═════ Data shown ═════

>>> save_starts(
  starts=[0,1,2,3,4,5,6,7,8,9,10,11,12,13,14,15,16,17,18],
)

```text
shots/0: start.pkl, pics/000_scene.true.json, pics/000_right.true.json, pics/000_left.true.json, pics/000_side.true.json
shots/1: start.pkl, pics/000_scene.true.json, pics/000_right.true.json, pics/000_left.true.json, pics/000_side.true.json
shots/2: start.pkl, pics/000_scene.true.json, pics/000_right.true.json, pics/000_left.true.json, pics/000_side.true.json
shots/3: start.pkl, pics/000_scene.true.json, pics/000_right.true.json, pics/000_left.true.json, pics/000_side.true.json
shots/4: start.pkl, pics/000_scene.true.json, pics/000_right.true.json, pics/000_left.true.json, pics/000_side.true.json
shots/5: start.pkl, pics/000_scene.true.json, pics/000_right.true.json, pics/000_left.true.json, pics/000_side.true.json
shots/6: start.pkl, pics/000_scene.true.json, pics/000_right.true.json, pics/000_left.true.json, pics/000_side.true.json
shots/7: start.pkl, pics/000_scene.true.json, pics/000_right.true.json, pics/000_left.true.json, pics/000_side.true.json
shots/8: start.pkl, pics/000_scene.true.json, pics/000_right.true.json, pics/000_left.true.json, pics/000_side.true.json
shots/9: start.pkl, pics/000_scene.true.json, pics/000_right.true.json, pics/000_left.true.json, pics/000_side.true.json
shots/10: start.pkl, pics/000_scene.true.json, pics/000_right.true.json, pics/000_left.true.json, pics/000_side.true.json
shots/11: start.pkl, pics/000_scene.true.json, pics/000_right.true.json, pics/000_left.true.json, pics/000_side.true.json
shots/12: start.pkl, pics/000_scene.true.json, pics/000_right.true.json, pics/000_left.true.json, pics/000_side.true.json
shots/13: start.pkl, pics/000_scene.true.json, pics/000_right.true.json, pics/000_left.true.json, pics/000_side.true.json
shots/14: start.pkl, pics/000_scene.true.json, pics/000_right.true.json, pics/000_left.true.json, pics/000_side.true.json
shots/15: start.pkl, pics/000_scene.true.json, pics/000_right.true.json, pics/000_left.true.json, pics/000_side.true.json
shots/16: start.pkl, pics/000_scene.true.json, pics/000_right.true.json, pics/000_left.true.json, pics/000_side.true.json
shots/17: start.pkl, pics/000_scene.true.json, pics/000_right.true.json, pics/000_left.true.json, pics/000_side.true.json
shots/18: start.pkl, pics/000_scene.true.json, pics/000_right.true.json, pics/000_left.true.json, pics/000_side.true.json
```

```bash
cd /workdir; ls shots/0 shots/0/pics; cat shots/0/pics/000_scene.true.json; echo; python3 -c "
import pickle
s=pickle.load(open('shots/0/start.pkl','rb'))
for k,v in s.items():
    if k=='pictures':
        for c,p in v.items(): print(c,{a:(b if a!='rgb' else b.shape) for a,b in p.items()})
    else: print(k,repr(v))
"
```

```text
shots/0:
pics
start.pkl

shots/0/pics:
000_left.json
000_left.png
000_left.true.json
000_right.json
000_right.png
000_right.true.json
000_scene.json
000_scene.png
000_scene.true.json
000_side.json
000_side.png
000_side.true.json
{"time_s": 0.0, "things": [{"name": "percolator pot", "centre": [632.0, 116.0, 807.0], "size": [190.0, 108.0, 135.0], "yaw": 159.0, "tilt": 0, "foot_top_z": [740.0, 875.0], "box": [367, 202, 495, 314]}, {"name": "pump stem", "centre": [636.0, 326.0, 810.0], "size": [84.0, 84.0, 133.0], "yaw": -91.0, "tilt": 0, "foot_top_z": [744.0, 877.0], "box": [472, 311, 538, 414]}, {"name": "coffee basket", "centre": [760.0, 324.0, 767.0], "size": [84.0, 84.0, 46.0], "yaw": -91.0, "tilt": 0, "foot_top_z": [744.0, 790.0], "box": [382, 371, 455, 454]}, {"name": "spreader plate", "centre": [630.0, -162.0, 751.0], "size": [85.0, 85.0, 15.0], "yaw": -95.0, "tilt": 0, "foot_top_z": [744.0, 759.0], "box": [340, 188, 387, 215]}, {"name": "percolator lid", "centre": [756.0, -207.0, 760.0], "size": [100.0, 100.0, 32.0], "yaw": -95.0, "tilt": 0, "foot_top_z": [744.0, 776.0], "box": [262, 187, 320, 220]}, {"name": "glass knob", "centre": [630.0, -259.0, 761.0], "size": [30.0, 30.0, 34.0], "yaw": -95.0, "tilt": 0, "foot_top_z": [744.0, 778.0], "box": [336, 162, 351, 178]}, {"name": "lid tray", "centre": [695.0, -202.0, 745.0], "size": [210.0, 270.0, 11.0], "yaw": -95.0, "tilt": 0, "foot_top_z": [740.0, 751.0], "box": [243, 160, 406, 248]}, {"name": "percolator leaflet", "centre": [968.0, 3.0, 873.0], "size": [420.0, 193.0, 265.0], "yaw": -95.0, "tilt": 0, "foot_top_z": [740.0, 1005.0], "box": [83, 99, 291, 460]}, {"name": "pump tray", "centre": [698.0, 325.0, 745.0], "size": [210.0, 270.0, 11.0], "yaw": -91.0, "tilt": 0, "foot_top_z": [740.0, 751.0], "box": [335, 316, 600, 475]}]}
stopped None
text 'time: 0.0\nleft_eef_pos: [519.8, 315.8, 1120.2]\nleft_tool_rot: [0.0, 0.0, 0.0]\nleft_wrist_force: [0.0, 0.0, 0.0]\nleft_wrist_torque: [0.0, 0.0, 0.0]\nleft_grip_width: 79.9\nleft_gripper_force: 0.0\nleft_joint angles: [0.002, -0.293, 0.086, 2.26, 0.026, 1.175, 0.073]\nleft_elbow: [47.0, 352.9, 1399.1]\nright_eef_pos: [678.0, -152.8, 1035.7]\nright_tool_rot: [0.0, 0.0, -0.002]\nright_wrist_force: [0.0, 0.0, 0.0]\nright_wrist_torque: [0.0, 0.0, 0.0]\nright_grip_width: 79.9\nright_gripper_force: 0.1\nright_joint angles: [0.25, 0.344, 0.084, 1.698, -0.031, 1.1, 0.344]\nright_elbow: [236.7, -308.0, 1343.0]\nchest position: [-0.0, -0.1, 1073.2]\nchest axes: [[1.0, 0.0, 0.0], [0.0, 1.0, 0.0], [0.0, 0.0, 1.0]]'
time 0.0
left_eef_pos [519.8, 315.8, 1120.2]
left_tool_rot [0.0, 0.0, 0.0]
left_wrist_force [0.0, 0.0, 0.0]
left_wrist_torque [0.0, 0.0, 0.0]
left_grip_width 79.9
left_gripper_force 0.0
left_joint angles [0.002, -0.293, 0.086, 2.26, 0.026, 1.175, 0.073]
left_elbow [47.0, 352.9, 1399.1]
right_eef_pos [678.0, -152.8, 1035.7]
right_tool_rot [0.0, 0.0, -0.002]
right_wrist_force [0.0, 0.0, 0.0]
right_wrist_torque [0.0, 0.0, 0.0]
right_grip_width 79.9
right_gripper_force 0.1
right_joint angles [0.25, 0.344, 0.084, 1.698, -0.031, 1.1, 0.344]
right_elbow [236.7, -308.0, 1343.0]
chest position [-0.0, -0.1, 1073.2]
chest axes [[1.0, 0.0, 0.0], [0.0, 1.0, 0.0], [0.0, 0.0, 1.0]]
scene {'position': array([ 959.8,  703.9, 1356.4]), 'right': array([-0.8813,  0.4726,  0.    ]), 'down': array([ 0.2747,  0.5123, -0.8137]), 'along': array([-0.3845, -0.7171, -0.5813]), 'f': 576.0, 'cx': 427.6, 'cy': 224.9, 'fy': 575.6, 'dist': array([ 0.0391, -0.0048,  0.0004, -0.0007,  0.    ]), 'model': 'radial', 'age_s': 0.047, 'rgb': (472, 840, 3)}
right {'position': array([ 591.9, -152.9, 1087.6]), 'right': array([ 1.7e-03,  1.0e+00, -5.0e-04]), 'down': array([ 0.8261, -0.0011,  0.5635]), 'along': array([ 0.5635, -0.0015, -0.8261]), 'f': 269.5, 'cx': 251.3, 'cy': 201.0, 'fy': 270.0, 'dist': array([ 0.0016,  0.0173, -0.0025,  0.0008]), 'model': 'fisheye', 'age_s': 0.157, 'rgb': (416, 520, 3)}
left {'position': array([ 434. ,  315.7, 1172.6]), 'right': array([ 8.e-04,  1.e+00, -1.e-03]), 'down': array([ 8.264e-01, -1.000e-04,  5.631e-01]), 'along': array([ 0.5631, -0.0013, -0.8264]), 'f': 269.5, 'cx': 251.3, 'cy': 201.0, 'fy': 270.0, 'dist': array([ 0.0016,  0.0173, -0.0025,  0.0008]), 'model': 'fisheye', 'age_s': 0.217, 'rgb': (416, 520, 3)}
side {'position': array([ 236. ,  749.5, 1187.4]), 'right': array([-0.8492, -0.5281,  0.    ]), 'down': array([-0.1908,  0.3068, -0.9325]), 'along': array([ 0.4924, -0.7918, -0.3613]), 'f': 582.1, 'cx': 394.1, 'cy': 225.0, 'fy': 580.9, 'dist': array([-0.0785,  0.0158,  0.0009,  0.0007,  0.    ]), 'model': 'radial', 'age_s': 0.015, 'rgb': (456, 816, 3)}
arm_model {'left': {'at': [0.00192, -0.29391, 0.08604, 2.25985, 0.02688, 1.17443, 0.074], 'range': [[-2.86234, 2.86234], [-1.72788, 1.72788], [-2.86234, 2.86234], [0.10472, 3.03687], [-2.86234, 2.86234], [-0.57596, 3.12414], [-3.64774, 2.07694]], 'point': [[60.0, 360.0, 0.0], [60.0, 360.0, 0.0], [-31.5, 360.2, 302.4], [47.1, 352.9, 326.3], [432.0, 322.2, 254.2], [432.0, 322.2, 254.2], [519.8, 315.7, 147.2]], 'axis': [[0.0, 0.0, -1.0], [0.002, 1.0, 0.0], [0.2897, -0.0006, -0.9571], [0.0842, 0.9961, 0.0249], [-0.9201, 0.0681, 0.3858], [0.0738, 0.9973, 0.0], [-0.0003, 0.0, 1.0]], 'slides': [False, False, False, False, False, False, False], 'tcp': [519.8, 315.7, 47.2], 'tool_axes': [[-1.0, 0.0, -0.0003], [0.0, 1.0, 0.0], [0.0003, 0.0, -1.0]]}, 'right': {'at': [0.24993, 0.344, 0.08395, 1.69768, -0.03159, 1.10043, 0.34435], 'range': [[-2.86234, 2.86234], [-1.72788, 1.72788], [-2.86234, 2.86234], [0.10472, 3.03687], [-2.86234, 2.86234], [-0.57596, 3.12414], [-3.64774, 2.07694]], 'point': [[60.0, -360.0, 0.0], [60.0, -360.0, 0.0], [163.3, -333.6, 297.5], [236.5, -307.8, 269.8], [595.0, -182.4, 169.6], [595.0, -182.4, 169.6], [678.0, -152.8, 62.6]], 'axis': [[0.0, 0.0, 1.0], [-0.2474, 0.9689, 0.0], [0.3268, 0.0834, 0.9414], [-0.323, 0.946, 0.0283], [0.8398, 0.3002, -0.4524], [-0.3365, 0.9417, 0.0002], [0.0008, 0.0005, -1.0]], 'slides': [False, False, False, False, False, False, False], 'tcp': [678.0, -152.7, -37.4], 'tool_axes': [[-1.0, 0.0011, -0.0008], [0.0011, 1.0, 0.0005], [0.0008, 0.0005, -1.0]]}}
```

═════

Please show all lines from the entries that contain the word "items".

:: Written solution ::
for k,v in s.items():
        for c,p in v.items(): print(c,{a:(b if a!='rgb' else b.shape) for a,b in p.items()})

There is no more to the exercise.